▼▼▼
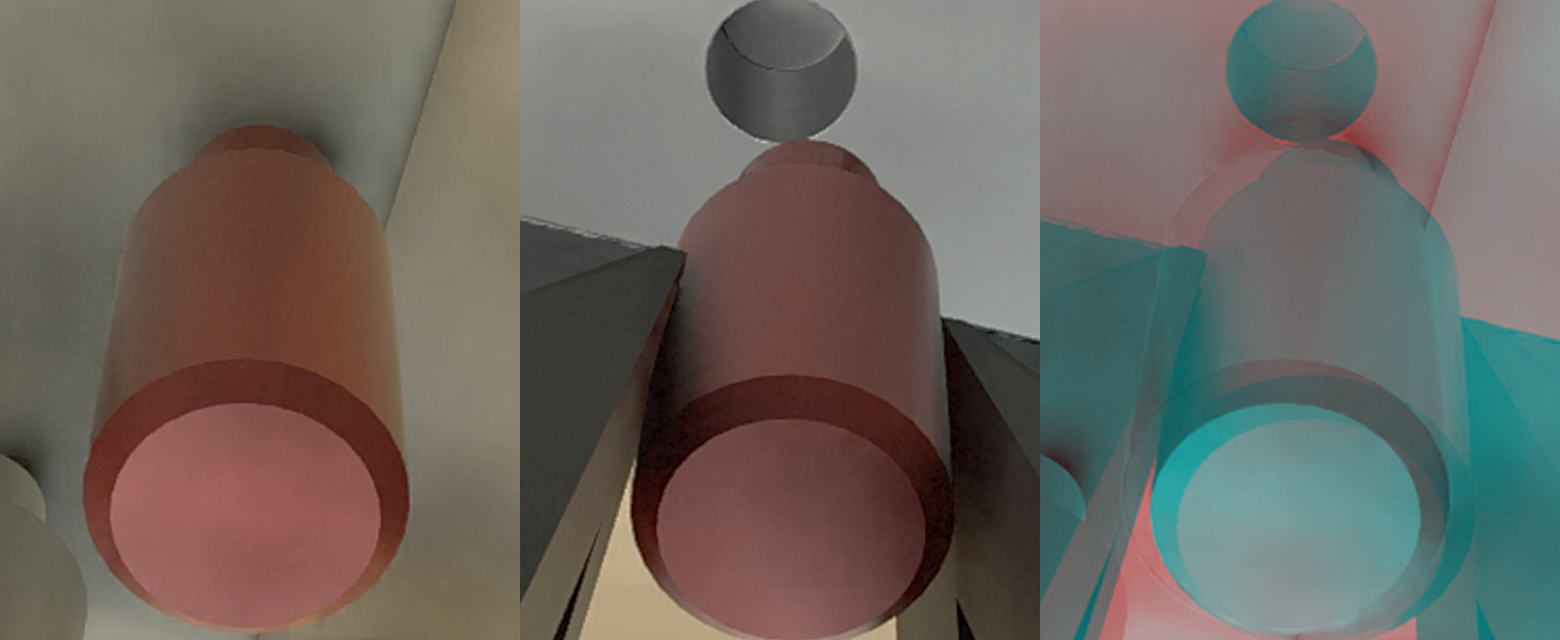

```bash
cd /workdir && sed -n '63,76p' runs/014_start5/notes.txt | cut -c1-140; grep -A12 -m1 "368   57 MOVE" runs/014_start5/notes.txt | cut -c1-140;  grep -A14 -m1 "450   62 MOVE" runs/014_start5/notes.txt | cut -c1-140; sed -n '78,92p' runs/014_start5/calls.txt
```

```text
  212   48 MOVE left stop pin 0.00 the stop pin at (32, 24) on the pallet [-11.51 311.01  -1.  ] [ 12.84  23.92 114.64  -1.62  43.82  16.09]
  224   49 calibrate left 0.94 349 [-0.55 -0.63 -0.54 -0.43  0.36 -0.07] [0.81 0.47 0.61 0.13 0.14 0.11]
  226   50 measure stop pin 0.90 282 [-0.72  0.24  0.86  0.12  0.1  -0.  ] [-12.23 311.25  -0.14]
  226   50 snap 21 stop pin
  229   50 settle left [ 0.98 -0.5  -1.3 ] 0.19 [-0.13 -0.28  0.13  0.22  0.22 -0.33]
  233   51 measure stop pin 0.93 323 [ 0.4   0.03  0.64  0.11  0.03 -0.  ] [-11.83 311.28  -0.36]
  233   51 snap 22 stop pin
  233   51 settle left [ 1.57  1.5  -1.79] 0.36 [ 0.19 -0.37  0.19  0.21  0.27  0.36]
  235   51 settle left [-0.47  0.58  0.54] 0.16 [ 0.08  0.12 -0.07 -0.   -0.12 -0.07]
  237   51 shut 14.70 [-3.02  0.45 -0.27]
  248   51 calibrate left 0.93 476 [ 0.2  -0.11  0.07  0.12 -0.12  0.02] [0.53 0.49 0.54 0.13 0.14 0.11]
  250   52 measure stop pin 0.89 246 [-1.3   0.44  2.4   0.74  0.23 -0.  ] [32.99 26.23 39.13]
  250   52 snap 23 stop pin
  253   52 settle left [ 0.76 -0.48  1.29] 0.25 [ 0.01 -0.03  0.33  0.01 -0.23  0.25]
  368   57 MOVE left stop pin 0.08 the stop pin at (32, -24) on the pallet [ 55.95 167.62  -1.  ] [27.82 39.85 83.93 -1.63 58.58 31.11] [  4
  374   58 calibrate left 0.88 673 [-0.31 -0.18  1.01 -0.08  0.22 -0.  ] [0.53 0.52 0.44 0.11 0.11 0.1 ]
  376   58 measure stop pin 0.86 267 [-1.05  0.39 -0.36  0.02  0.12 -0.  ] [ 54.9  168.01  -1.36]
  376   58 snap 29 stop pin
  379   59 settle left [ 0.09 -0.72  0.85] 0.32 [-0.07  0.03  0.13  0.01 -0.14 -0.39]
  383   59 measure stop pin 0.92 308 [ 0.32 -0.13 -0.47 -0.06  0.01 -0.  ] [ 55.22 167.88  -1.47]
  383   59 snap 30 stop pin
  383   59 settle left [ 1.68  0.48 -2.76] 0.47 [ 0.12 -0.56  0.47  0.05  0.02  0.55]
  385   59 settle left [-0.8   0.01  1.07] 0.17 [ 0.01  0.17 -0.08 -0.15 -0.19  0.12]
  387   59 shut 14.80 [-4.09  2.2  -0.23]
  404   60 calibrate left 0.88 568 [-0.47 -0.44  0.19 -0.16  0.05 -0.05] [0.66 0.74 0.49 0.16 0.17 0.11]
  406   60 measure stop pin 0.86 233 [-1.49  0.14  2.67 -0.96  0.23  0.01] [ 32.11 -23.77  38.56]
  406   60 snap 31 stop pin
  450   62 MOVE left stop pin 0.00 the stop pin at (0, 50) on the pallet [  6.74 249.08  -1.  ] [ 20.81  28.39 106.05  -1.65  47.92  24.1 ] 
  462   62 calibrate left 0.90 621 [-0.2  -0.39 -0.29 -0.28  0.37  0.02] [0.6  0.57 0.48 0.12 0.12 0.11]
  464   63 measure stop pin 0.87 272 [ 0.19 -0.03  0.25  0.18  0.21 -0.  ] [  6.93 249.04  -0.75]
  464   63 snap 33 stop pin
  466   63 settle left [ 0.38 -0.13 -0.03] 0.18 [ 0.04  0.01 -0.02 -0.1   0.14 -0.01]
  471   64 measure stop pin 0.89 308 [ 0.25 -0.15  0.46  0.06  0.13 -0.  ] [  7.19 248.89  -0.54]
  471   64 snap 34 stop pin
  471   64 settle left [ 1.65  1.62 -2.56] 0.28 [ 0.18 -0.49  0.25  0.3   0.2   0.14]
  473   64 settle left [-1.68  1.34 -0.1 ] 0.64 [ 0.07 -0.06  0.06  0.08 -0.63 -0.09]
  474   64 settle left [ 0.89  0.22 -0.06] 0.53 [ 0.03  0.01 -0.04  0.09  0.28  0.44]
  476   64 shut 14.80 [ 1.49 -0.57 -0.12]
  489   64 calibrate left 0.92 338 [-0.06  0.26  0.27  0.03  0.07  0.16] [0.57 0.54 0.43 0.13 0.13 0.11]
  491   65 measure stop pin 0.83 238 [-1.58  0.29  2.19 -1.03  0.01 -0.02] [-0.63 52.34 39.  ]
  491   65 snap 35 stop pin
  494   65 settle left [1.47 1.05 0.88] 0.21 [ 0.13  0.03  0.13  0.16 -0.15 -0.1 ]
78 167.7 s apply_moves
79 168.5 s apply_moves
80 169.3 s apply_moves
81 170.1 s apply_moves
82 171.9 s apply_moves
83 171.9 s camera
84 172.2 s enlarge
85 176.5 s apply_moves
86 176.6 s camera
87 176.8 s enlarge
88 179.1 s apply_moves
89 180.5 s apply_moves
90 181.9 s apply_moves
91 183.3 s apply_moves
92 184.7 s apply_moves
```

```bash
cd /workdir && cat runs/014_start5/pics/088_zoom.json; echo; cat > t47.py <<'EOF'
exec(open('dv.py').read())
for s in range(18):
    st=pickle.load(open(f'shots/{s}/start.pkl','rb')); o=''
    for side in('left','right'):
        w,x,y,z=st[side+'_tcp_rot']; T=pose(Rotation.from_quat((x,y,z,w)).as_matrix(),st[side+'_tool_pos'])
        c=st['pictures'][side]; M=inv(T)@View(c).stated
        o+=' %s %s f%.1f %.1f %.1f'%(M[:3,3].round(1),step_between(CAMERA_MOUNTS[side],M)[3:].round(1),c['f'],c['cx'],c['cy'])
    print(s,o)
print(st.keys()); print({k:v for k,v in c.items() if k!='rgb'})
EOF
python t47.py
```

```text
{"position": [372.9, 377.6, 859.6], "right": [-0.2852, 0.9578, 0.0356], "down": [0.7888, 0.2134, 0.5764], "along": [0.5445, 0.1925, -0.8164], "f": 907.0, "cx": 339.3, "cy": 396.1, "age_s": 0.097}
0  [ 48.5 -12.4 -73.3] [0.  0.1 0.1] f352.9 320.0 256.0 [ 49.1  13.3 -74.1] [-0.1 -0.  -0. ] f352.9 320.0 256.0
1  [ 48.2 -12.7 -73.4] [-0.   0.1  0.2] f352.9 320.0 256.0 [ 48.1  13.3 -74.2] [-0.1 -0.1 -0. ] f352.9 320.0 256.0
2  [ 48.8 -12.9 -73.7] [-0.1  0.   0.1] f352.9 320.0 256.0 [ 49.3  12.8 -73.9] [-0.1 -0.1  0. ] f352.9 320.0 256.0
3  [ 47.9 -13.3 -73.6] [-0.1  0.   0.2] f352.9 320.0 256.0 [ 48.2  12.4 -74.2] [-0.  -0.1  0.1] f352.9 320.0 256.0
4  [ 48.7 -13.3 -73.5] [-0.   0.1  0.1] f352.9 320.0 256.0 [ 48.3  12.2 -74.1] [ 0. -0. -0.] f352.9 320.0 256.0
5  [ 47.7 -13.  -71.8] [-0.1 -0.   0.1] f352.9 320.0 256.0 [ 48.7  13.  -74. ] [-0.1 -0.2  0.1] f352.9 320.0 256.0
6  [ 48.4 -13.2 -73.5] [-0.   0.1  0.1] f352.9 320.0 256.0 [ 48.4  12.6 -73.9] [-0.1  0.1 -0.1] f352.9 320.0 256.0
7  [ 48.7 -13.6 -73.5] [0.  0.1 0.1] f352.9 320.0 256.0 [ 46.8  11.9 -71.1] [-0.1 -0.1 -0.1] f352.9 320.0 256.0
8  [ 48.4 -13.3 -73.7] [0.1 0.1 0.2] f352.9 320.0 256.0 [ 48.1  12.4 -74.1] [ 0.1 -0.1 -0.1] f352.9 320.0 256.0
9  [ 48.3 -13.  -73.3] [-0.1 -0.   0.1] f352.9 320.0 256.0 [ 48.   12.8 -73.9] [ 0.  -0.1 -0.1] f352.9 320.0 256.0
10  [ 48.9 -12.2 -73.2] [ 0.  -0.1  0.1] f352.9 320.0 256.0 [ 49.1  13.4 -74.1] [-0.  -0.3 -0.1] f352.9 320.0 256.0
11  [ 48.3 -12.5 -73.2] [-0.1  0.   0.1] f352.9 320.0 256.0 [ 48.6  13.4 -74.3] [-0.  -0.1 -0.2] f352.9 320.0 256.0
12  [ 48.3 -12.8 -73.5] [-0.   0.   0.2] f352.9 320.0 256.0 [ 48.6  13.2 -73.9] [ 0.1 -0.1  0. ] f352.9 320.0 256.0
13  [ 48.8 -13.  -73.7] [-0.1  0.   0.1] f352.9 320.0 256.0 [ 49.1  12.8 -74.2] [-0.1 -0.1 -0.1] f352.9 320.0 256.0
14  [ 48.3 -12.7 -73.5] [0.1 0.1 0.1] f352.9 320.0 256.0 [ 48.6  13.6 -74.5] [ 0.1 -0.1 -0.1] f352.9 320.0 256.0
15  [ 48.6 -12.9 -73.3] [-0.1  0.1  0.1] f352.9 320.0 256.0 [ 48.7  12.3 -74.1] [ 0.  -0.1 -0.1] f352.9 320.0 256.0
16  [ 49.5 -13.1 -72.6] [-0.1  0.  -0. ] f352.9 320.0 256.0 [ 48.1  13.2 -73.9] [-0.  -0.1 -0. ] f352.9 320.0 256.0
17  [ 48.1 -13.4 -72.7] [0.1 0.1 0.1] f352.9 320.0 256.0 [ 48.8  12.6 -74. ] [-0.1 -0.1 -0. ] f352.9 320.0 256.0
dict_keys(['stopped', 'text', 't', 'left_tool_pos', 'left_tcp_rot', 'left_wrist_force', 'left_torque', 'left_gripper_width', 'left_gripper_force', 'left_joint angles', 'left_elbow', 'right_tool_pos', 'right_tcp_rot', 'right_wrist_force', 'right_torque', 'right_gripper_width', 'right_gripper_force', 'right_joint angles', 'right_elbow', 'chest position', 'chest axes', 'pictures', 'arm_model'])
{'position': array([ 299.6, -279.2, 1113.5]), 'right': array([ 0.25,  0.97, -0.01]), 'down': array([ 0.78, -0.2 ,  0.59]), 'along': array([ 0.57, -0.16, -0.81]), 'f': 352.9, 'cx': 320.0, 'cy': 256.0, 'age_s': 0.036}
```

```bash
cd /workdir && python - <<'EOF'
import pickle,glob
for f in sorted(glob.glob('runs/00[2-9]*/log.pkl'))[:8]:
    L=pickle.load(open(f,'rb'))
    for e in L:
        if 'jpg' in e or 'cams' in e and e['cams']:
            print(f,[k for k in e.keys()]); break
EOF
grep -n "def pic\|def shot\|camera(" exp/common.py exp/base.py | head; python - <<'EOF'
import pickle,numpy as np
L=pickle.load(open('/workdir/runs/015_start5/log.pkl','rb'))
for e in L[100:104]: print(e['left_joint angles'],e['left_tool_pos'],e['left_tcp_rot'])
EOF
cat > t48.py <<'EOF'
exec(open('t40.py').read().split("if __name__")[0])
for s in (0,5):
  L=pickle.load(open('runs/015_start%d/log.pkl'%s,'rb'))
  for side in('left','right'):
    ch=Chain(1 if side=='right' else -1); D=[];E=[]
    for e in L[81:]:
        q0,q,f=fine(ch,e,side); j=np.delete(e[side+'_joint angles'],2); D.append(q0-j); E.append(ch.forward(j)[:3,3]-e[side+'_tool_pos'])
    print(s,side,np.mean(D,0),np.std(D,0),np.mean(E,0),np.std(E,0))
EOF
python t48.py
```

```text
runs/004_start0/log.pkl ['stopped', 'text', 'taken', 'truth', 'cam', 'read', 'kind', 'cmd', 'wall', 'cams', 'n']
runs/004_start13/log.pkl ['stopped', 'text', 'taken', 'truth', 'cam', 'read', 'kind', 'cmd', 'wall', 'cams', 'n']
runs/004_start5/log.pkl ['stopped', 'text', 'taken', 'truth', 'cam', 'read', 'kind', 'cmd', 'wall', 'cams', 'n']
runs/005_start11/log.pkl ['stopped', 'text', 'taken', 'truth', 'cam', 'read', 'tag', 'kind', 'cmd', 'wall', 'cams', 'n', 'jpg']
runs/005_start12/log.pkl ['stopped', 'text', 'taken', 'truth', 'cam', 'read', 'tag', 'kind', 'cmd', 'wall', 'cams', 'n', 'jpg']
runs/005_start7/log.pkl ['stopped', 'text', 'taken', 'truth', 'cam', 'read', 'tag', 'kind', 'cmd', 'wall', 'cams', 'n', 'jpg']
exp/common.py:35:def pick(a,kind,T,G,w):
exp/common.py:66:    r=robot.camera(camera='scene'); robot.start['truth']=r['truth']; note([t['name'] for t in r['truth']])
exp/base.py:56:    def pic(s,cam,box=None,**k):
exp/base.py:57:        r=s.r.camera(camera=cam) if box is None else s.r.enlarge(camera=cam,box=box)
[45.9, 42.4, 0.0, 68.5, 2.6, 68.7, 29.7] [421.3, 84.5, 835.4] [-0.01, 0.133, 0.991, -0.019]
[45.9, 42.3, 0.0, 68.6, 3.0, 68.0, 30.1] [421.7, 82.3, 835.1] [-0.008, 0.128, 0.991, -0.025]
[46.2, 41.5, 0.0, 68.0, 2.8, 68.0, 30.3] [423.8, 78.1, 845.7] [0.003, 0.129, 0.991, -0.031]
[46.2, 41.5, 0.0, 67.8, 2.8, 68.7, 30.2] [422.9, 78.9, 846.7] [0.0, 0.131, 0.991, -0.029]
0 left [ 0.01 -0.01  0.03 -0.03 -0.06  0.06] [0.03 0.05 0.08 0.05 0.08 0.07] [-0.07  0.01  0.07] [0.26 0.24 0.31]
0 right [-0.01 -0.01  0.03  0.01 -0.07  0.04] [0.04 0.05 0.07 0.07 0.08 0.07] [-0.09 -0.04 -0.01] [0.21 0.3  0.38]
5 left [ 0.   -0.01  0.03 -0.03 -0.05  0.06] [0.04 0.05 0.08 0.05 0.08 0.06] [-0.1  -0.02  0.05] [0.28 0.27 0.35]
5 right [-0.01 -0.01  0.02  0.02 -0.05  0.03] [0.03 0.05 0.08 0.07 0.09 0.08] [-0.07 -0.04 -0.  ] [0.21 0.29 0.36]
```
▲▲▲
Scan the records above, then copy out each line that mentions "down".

{"position": [372.9, 377.6, 859.6], "right": [-0.2852, 0.9578, 0.0356], "down": [0.7888, 0.2134, 0.5764], "along": [0.5445, 0.1925, -0.8164], "f": 907.0, "cx": 339.3, "cy": 396.1, "age_s": 0.097}
{'position': array([ 299.6, -279.2, 1113.5]), 'right': array([ 0.25,  0.97, -0.01]), 'down': array([ 0.78, -0.2 ,  0.59]), 'along': array([ 0.57, -0.16, -0.81]), 'f': 352.9, 'cx': 320.0, 'cy': 256.0, 'age_s': 0.036}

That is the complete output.